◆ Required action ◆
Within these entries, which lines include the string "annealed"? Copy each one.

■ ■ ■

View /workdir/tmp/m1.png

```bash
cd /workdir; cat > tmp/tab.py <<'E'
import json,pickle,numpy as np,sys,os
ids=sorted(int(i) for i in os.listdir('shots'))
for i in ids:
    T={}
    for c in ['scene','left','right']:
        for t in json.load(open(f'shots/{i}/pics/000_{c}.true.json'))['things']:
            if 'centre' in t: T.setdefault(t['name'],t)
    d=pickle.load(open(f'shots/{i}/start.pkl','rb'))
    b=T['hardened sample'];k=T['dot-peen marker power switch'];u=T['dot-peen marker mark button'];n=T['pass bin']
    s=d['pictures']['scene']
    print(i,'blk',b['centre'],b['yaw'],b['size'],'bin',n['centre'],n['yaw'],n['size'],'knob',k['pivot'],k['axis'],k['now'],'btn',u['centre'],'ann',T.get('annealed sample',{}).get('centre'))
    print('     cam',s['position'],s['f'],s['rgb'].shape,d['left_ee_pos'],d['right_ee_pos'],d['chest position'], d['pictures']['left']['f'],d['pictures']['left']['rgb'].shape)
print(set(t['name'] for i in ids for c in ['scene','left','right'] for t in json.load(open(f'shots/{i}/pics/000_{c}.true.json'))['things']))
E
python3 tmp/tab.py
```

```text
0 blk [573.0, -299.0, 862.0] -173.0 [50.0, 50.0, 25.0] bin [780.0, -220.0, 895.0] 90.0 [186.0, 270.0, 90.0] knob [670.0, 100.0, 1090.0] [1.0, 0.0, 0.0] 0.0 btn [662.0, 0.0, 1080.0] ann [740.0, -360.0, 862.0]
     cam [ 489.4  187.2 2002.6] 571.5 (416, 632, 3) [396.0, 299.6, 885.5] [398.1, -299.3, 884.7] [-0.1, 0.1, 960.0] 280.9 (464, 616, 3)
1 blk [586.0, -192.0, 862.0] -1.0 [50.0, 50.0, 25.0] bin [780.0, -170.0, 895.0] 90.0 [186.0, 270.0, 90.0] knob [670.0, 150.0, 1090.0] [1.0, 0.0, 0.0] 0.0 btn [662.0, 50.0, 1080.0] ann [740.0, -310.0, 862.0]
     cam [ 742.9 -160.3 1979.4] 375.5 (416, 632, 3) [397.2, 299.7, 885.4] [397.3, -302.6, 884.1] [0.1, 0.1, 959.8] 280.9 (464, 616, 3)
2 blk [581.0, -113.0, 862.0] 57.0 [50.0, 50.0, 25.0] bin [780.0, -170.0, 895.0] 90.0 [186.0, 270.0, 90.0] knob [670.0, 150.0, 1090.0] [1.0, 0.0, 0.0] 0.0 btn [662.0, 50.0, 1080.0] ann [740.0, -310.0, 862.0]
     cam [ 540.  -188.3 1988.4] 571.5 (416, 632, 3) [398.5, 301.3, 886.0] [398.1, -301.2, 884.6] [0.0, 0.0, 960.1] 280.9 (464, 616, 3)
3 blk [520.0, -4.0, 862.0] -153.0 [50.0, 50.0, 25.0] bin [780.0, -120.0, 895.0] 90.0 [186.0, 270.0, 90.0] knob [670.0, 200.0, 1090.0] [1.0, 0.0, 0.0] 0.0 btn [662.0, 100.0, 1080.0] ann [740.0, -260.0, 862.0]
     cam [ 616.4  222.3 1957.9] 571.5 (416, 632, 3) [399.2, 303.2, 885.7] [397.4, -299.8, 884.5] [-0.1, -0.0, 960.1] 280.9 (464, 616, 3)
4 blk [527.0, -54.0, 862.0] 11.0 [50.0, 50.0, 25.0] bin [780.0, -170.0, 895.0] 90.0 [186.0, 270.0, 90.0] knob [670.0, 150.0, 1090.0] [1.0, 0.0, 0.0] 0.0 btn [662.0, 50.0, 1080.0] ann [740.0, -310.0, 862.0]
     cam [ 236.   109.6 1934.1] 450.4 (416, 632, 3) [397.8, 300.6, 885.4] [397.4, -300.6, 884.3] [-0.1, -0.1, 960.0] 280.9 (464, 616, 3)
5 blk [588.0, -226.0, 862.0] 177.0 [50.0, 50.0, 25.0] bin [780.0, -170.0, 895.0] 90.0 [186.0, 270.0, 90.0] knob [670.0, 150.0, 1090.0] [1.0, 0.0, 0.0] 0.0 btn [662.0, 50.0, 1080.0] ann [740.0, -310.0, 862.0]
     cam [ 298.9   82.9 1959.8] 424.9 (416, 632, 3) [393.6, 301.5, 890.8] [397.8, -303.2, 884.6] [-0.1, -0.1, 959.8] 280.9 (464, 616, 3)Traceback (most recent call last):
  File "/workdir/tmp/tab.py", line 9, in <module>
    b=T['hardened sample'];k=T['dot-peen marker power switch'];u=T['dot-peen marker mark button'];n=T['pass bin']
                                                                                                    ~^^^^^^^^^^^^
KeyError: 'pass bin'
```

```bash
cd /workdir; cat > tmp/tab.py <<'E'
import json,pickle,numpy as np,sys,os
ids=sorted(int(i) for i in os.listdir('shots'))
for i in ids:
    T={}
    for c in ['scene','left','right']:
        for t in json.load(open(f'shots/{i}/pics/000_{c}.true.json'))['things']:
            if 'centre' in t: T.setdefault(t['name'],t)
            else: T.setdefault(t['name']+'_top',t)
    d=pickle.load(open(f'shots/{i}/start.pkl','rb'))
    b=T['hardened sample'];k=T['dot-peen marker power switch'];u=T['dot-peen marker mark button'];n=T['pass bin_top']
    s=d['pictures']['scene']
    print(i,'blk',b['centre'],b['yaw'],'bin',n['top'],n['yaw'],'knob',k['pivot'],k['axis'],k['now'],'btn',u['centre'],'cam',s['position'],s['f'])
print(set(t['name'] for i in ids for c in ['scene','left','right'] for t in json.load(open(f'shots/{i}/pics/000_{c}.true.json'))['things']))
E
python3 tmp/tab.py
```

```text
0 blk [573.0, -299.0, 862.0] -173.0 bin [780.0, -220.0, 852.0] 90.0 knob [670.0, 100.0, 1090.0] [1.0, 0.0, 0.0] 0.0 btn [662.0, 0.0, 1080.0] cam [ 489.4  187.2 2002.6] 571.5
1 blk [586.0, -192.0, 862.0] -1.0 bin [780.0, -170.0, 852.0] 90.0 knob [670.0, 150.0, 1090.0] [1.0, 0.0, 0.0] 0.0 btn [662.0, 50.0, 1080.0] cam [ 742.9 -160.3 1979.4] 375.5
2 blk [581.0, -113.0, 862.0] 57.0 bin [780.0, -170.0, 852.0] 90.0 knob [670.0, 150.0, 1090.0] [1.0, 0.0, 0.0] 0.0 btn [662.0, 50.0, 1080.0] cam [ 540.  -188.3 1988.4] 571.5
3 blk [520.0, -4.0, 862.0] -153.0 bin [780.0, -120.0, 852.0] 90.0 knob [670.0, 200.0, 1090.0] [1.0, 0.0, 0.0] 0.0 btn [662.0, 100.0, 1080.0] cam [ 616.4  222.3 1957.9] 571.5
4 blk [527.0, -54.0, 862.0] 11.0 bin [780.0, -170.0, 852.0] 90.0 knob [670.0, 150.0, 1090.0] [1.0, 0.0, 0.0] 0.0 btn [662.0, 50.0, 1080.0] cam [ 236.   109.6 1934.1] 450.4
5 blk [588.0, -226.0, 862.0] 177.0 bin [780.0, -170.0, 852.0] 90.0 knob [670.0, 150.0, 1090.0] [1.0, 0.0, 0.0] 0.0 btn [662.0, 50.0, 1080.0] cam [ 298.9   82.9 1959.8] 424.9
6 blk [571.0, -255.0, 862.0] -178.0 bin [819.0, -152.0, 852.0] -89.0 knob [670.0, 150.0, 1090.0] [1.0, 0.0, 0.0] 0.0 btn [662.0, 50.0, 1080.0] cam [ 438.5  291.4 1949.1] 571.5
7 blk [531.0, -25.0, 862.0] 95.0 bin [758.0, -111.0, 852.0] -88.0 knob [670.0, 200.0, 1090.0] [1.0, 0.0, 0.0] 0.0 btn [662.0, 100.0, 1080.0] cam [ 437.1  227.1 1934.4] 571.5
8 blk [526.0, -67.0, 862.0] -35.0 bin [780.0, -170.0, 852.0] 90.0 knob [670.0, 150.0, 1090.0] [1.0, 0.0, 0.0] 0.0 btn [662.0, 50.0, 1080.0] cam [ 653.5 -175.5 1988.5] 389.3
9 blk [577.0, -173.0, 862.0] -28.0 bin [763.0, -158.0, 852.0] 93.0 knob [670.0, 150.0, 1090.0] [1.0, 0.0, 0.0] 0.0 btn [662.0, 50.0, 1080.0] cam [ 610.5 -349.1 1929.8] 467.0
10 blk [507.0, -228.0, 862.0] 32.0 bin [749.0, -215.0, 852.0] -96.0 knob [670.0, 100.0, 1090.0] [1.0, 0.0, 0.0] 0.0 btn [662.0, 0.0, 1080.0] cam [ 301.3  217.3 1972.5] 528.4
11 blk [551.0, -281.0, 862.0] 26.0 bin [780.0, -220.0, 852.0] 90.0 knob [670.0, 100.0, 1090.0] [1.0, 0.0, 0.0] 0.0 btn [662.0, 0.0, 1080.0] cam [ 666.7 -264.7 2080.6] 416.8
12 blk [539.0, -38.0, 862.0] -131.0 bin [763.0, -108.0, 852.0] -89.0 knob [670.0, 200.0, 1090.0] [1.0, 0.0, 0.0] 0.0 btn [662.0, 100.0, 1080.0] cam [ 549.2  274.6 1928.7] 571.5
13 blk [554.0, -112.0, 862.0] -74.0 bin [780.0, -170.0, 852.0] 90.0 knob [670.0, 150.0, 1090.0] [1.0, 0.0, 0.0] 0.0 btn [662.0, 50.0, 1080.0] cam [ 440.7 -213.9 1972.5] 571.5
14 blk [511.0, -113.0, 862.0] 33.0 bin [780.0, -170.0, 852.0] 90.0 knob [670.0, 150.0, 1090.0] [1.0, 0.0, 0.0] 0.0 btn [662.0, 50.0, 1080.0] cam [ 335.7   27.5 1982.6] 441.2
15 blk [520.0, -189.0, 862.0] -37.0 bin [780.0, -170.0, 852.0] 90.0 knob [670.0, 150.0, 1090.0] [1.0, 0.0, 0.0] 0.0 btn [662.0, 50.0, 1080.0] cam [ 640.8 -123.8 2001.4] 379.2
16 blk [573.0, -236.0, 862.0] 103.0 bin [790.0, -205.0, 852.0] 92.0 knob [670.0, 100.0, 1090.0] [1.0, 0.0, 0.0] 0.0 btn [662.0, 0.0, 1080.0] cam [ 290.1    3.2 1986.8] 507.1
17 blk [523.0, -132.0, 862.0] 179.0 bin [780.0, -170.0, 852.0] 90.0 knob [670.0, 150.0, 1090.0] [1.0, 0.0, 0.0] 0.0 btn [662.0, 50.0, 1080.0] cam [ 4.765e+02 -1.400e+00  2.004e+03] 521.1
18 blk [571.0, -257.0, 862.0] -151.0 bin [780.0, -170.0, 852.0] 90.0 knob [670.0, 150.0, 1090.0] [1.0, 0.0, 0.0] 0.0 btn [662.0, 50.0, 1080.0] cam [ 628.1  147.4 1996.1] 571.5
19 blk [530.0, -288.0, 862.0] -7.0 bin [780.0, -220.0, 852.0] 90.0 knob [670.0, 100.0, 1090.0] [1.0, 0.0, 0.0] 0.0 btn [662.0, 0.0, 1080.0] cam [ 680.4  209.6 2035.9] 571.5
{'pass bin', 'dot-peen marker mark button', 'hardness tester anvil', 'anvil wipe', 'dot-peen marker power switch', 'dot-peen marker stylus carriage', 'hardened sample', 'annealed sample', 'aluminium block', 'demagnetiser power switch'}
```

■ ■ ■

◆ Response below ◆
    print(i,'blk',b['centre'],b['yaw'],b['size'],'bin',n['centre'],n['yaw'],n['size'],'knob',k['pivot'],k['axis'],k['now'],'btn',u['centre'],'ann',T.get('annealed sample',{}).get('centre'))
{'pass bin', 'dot-peen marker mark button', 'hardness tester anvil', 'anvil wipe', 'dot-peen marker power switch', 'dot-peen marker stylus carriage', 'hardened sample', 'annealed sample', 'aluminium block', 'demagnetiser power switch'}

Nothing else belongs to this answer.